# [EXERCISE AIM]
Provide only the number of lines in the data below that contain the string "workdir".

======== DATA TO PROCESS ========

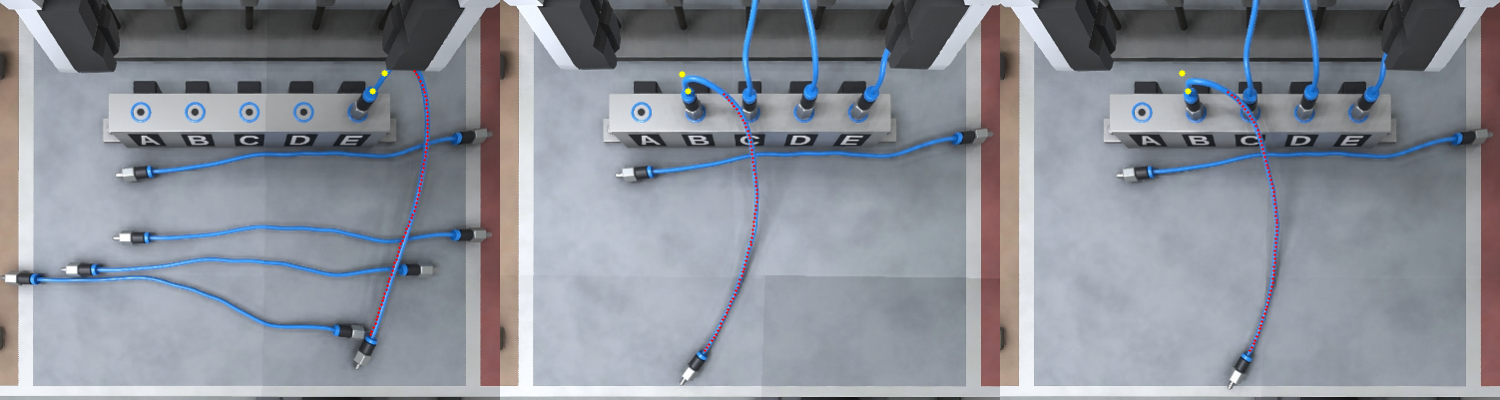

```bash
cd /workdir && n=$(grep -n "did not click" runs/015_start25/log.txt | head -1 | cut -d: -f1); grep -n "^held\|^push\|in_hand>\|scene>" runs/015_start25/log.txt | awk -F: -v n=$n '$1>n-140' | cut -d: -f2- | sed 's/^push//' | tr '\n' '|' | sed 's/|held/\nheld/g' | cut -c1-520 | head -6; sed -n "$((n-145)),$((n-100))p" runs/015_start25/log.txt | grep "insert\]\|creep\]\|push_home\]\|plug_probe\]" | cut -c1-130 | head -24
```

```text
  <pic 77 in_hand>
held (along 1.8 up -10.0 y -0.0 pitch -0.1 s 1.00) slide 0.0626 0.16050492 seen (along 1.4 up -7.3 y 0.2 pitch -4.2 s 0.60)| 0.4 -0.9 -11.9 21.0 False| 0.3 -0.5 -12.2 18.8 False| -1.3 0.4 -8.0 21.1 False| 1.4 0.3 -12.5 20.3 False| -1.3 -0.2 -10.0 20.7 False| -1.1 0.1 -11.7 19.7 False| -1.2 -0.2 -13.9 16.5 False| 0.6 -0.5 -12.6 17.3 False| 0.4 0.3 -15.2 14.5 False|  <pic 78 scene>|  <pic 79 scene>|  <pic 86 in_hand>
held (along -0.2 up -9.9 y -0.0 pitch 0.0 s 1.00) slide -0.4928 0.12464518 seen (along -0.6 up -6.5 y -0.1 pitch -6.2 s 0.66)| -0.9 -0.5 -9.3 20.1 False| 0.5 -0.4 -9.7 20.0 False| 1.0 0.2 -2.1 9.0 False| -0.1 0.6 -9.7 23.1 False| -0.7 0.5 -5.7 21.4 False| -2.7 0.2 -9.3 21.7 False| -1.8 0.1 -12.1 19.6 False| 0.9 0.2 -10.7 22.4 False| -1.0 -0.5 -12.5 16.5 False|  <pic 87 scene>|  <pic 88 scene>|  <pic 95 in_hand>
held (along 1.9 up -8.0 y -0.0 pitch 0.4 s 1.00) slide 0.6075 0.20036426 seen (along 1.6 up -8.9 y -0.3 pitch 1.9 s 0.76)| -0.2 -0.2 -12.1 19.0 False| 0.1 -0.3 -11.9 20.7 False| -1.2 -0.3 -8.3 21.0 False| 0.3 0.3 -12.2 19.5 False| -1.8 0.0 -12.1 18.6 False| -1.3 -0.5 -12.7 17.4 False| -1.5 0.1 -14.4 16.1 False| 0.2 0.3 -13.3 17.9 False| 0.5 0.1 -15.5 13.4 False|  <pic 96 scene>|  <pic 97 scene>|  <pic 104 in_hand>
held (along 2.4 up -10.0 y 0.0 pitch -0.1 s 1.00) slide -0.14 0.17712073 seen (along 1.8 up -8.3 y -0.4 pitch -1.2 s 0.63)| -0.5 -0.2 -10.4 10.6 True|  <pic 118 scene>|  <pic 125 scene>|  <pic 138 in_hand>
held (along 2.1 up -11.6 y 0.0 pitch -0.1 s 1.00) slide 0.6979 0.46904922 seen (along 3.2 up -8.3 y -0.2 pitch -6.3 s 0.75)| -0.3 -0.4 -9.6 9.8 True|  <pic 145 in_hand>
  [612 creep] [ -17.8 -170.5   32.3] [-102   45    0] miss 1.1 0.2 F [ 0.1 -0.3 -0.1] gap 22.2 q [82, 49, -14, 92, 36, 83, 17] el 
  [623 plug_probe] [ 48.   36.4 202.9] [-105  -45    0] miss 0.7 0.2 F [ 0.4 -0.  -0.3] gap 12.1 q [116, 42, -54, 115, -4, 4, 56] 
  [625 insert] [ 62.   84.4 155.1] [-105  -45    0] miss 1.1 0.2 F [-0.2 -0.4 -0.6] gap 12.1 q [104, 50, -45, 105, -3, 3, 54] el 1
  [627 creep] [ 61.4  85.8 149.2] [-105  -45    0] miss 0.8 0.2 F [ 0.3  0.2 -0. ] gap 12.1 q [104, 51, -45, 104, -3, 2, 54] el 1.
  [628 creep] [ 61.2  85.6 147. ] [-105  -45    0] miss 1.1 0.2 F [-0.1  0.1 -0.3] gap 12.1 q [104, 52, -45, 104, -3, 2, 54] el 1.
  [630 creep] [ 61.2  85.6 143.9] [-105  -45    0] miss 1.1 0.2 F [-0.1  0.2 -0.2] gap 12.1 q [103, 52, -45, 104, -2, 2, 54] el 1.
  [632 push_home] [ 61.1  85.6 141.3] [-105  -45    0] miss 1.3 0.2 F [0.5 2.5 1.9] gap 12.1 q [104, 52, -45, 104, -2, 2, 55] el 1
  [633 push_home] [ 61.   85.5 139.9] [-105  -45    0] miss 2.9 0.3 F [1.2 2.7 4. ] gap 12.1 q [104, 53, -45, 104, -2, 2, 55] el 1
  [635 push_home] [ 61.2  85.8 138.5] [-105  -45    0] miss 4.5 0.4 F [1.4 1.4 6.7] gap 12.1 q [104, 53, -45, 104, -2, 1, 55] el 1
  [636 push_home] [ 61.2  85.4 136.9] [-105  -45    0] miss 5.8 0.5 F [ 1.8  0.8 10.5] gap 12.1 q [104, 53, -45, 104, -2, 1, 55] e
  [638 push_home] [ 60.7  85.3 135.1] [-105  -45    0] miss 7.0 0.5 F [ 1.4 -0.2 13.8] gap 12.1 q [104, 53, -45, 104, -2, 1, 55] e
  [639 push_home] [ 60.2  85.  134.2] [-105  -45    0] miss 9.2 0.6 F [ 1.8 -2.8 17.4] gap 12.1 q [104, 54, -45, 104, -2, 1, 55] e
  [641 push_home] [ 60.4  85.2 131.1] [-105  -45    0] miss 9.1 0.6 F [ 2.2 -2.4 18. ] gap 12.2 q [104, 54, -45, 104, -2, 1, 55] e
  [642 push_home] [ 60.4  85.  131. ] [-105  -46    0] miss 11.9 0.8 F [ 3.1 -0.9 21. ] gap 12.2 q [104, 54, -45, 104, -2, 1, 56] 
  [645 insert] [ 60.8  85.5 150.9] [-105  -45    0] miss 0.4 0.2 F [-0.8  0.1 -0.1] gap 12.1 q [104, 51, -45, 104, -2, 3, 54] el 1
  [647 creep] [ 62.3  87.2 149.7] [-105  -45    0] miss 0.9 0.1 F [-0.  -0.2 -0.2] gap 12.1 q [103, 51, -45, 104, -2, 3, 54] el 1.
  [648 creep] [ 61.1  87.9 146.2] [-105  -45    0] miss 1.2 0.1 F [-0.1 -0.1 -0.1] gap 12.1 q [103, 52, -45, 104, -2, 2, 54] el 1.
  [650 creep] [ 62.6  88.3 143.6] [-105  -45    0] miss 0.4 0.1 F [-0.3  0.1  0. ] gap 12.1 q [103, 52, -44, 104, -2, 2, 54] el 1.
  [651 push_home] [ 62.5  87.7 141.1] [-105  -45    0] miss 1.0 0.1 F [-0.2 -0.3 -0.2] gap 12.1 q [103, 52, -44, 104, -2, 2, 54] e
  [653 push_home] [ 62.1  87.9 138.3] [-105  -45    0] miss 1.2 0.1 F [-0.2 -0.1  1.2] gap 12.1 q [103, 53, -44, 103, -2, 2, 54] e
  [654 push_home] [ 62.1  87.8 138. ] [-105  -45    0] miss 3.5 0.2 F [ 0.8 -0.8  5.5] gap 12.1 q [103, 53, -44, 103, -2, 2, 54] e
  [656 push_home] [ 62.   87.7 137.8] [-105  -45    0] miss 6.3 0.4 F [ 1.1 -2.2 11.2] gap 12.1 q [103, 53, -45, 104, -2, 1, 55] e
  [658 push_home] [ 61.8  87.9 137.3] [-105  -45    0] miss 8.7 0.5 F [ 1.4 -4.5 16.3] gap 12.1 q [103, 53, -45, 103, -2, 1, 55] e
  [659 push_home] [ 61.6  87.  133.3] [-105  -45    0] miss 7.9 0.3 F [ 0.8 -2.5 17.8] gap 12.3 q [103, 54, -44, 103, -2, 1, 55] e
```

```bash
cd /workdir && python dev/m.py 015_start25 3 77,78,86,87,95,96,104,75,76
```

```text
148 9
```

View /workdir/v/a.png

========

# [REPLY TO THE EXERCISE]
3